As shown in FIG. 1, the output unit 70 is arranged subsequently to the fixing process unit 60. The output unit 70 includes an endless conveyance belt 74 wrapped about tensioning rollers 72A and 72B, and an output tray 76, in which the recording medium 14 after the image formation is accommodated.

The recording medium 14 that has undergone the fixing process and output from the fixing process unit 60 is conveyed by the conveyance belt 74 and output to the output tray 76.

<Structure of Inkjet Head>

FIG. 2 is a general schematic drawing of the inkjet head employed in the present embodiment, which shows a plan view perspective diagram of the head as viewing from the inkjet head toward a recording surface of a recording medium. The inkjet heads 48M, 48K, 48C and 48Y shown in FIG. 1 have the same structure, and therefore in the following description, each of these is referred as the “inkjet head 100” or simply as “head 100”, unless there is a need to differentiate between the inkjet heads 48M, 48K, 48C and 48Y.

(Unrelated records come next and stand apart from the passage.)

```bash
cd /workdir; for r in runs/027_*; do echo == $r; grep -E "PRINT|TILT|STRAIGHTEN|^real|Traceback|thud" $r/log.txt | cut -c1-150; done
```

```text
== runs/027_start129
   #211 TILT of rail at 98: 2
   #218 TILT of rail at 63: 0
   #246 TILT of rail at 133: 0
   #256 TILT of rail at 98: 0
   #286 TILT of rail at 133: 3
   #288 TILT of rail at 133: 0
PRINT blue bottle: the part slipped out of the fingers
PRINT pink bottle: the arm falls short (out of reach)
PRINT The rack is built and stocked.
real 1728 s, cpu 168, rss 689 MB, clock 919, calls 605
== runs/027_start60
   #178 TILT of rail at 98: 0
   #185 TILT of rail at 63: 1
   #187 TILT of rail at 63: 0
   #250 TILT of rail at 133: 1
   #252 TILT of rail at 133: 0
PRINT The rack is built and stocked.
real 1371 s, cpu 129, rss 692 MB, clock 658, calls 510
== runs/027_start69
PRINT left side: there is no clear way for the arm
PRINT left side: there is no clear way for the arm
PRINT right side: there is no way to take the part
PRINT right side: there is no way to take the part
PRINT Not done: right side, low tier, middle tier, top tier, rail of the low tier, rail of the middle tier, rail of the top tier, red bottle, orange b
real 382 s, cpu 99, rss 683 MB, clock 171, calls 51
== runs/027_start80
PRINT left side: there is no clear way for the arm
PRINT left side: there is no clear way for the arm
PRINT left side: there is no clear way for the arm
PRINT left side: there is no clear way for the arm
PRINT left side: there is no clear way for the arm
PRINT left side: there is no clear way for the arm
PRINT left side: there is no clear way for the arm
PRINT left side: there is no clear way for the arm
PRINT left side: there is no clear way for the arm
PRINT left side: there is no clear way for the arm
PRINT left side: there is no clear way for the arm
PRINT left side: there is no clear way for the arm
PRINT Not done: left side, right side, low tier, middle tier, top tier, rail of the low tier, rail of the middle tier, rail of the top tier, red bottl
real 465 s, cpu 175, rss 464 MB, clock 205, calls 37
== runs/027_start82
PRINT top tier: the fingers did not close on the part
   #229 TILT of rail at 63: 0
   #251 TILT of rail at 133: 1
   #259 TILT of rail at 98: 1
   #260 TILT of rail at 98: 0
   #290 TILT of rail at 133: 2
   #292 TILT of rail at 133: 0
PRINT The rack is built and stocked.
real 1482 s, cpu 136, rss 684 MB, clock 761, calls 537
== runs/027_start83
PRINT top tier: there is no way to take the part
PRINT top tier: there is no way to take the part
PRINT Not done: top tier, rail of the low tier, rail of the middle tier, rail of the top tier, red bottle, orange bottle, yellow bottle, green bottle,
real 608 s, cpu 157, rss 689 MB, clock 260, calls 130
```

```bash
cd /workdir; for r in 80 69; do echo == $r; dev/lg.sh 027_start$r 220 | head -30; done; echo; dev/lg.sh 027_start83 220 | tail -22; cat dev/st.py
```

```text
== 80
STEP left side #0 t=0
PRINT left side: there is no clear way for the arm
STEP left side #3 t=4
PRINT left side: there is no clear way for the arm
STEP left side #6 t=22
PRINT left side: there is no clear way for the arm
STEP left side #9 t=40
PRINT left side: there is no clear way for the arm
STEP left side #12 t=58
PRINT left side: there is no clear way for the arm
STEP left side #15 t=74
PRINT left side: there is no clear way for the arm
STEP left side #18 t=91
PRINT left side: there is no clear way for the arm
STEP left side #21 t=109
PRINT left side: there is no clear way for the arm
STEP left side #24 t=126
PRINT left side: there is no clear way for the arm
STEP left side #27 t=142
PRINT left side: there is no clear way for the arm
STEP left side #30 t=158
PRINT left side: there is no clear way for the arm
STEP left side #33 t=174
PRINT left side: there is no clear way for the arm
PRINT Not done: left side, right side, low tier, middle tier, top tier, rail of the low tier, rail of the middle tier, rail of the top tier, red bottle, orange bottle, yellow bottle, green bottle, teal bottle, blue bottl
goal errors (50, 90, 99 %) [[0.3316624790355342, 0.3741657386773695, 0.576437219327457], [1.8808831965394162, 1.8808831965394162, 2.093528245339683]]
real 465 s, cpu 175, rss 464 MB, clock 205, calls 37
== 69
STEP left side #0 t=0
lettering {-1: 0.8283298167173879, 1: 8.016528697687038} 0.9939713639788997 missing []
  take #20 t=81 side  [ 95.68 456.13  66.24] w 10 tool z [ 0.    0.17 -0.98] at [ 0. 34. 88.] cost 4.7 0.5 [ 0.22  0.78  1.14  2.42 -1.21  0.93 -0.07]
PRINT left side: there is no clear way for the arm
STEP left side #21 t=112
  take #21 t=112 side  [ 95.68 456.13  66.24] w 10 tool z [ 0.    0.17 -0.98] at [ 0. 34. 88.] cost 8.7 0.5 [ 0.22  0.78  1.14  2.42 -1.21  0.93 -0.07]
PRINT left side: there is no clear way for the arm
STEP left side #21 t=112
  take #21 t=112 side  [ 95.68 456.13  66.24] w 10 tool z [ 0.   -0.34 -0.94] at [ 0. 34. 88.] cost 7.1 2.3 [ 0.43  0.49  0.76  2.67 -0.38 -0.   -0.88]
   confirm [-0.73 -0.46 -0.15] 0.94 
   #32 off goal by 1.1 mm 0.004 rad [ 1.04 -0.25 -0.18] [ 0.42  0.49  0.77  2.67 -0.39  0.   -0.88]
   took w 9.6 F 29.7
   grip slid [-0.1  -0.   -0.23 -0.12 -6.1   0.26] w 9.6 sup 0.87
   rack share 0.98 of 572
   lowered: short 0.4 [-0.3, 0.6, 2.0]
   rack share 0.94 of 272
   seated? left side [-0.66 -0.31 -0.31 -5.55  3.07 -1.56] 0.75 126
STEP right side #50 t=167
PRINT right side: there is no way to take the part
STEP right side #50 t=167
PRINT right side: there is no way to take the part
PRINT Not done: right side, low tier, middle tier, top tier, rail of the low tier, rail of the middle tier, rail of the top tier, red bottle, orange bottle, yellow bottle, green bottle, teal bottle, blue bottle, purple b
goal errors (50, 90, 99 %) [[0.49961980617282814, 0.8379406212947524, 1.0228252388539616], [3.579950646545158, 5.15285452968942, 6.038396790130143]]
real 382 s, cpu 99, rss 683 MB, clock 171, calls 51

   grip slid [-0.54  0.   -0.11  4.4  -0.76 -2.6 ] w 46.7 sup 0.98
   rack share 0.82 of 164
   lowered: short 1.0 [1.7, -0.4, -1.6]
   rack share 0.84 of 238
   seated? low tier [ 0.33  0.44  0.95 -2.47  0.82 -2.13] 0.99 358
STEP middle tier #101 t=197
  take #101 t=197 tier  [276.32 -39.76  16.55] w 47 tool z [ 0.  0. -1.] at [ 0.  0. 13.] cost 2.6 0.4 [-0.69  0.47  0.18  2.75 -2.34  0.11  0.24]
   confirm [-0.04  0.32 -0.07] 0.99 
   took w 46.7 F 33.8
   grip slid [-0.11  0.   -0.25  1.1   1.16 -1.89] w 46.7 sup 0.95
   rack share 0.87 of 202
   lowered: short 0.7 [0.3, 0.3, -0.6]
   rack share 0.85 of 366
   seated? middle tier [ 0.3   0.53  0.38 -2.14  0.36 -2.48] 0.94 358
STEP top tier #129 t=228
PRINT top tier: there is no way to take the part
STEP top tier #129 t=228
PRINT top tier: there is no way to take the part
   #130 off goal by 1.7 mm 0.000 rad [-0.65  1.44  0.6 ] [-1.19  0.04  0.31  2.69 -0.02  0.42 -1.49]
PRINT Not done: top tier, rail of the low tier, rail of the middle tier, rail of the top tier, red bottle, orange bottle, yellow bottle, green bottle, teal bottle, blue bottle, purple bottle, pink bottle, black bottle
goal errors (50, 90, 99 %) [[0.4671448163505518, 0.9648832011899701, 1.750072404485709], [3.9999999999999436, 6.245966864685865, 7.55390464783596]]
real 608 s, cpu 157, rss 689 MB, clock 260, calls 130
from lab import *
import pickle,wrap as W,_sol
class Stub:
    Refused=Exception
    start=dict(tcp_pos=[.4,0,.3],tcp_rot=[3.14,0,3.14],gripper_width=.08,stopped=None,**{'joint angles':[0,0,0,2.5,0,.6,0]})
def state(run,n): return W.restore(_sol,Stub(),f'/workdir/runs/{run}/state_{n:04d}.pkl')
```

The head 100 shown in FIG. 2 forms a multi-head by joining together n sub-heads 102-i (where i is an integer from 1 to n) in a row. The sub-heads 102-i are supported by head covers 104 and 106 from either side of the widthwise direction of the inkjet head 100. It is also possible to constitute a multi-head by arranging sub-heads 102 in a staggered configuration.

One embodiment of the application of the multi-head constituted of the sub-heads is a full-line head, which corresponds to the entire width of a recording medium. The full line head has a structure in which the nozzles 108 (see FIG. 3) are arranged through the dimension (width) of the recording medium in a main scanning direction, following the direction (the main scanning direction X) which is perpendicular to the direction of movement of the recording medium (the sub-scanning direction Y). An image can be formed over the full surface of the recording medium by means of a so-called single-pass image recording method in which image recording is carried out by performing one relative movement action of the head 100 having this structure and the recording medium.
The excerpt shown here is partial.